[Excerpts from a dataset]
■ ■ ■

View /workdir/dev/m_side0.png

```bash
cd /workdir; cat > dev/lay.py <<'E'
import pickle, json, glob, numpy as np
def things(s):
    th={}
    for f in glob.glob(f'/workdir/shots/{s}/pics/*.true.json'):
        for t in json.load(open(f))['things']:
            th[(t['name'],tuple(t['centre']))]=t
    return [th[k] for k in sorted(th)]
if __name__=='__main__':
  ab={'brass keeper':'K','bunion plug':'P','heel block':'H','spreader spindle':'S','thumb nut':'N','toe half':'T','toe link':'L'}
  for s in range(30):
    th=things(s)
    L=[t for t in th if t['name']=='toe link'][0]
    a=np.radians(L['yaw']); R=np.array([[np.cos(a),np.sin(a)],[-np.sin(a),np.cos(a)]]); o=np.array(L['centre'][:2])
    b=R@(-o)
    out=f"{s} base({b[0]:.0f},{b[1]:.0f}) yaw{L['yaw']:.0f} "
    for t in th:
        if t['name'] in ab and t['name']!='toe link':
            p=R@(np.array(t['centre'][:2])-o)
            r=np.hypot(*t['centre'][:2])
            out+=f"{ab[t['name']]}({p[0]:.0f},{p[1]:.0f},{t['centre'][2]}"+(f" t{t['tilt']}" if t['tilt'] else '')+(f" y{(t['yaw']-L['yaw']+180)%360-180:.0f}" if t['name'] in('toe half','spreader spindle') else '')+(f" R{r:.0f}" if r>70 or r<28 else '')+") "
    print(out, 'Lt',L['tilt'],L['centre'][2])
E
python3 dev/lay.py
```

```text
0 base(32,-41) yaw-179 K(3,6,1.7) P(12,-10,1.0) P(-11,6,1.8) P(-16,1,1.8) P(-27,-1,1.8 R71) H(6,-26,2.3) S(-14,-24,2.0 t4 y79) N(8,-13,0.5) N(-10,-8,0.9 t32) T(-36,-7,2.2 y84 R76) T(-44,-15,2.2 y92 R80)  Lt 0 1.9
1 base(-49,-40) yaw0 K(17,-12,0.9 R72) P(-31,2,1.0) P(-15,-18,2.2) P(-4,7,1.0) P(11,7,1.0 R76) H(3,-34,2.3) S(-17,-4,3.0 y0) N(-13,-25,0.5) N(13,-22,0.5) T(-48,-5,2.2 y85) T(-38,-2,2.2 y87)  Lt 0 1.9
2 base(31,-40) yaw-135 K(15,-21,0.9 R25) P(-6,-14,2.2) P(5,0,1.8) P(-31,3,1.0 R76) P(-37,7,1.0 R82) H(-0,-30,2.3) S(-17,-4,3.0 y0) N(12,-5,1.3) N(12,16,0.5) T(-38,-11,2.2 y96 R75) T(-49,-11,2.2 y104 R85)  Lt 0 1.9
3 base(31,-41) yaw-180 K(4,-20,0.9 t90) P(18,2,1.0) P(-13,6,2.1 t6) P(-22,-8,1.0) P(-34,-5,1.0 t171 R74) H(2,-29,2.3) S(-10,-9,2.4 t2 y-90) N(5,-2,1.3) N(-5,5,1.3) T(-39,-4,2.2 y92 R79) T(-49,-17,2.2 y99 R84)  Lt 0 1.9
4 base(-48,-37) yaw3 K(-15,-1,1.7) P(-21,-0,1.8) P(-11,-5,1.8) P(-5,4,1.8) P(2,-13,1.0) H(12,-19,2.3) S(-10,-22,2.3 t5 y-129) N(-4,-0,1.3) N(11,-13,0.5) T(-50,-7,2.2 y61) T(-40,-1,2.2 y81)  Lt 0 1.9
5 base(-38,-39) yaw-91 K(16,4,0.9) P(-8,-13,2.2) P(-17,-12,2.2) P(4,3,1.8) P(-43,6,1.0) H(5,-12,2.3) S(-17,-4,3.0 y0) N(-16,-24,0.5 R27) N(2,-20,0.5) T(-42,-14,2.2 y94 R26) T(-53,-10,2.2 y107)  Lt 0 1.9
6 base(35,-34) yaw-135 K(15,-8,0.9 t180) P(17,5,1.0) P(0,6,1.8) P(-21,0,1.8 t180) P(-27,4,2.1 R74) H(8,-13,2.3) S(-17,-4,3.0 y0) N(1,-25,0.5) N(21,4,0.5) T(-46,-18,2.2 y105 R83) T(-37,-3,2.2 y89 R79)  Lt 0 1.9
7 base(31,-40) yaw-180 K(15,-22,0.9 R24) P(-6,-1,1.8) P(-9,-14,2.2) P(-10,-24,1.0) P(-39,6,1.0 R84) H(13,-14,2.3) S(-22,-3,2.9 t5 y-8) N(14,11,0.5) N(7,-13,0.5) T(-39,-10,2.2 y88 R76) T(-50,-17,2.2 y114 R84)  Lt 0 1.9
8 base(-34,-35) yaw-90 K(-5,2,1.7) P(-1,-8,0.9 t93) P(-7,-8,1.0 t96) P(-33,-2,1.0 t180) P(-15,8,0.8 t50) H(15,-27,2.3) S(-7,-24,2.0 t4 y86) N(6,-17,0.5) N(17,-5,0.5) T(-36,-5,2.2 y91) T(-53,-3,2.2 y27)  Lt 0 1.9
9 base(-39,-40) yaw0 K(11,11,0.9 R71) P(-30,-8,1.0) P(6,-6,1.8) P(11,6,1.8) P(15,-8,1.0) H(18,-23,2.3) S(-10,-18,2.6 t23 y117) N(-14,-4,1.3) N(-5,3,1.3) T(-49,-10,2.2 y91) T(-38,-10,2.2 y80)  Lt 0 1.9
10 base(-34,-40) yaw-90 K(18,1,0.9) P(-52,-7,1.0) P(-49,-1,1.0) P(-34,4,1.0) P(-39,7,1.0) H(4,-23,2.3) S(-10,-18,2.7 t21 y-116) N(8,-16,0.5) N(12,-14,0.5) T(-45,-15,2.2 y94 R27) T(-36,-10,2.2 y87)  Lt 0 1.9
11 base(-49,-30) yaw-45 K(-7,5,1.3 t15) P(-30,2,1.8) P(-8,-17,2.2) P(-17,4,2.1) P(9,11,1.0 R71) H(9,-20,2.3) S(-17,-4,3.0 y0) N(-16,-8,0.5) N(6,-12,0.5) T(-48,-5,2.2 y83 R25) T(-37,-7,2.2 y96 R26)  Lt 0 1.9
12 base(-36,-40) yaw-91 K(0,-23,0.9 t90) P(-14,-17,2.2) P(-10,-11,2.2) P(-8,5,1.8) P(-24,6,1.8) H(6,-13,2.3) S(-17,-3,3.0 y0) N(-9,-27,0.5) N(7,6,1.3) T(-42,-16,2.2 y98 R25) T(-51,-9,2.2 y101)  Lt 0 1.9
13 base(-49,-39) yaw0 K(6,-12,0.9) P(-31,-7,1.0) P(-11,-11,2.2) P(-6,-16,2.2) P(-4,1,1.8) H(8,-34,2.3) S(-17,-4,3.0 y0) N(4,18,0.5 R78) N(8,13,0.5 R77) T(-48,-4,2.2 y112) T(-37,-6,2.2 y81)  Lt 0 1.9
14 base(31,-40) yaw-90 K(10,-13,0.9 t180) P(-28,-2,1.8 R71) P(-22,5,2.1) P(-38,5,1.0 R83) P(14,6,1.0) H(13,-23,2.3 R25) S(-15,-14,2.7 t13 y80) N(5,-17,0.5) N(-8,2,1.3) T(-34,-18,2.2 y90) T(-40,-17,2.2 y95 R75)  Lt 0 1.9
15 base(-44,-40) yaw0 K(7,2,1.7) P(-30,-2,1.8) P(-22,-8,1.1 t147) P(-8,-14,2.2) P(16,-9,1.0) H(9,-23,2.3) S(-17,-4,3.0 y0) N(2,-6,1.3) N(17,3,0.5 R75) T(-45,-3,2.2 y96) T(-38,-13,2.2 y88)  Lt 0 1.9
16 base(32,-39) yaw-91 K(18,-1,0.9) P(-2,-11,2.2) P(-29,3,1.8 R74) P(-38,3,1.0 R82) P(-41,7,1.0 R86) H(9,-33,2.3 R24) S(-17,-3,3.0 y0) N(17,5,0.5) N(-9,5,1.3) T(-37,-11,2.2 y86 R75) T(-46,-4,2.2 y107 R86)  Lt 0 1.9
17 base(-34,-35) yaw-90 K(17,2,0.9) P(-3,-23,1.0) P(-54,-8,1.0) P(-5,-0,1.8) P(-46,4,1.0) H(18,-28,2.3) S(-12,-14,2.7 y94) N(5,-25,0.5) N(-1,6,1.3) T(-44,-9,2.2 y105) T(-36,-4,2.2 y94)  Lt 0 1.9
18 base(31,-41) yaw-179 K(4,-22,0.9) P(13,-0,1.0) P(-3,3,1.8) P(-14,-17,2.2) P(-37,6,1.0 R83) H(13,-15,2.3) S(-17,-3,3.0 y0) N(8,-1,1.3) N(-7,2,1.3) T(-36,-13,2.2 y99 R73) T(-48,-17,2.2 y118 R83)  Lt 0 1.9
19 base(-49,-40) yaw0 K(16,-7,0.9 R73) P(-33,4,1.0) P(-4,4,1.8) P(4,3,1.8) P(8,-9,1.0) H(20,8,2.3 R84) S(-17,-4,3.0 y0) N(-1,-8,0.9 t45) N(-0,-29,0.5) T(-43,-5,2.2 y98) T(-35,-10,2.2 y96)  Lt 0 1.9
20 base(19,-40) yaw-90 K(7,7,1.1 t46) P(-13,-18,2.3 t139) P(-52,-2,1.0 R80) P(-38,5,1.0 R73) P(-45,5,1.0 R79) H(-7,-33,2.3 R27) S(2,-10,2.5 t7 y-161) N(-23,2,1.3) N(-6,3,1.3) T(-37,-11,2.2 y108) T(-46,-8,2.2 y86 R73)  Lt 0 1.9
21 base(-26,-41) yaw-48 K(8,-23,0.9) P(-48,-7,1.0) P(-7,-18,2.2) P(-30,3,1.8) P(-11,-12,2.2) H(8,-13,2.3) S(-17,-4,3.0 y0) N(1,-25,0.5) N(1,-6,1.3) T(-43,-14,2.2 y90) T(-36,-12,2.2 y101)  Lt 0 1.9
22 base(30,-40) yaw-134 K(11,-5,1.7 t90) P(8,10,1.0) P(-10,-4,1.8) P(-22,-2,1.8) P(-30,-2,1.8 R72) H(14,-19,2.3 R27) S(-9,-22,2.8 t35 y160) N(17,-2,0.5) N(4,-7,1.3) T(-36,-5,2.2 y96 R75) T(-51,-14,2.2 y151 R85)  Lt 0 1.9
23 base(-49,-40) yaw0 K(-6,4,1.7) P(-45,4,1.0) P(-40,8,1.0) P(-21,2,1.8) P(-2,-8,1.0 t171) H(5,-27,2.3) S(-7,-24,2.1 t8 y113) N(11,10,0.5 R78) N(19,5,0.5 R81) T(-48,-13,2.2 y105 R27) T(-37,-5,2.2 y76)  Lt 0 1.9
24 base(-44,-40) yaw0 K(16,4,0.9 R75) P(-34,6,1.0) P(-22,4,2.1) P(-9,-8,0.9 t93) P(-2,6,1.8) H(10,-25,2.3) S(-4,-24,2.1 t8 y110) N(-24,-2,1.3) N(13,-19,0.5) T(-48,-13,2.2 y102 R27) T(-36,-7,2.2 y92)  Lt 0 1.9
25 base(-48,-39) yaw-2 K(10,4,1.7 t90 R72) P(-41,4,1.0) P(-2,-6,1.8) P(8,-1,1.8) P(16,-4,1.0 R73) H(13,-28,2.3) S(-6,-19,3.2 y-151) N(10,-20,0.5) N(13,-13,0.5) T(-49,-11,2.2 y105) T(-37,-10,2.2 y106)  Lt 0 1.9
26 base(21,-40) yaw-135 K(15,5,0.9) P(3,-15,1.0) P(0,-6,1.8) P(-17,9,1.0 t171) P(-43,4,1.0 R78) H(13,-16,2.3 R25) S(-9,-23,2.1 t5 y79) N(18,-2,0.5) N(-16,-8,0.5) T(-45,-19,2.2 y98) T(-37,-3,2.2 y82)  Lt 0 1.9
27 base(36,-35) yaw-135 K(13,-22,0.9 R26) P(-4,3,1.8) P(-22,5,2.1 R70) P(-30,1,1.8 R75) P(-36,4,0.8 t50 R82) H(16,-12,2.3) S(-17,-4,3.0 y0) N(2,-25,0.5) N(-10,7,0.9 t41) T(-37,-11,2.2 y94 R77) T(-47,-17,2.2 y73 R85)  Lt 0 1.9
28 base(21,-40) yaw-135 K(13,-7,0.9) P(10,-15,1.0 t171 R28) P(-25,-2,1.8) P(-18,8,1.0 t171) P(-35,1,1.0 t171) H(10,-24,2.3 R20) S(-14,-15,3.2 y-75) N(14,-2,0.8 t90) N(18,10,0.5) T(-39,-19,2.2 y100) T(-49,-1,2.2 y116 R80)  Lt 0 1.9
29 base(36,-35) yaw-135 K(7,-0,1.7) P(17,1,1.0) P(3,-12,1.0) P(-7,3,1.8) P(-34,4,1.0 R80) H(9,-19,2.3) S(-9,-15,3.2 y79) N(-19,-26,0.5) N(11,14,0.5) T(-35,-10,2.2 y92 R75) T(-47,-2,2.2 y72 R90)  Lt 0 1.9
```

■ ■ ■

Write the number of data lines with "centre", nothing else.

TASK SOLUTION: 6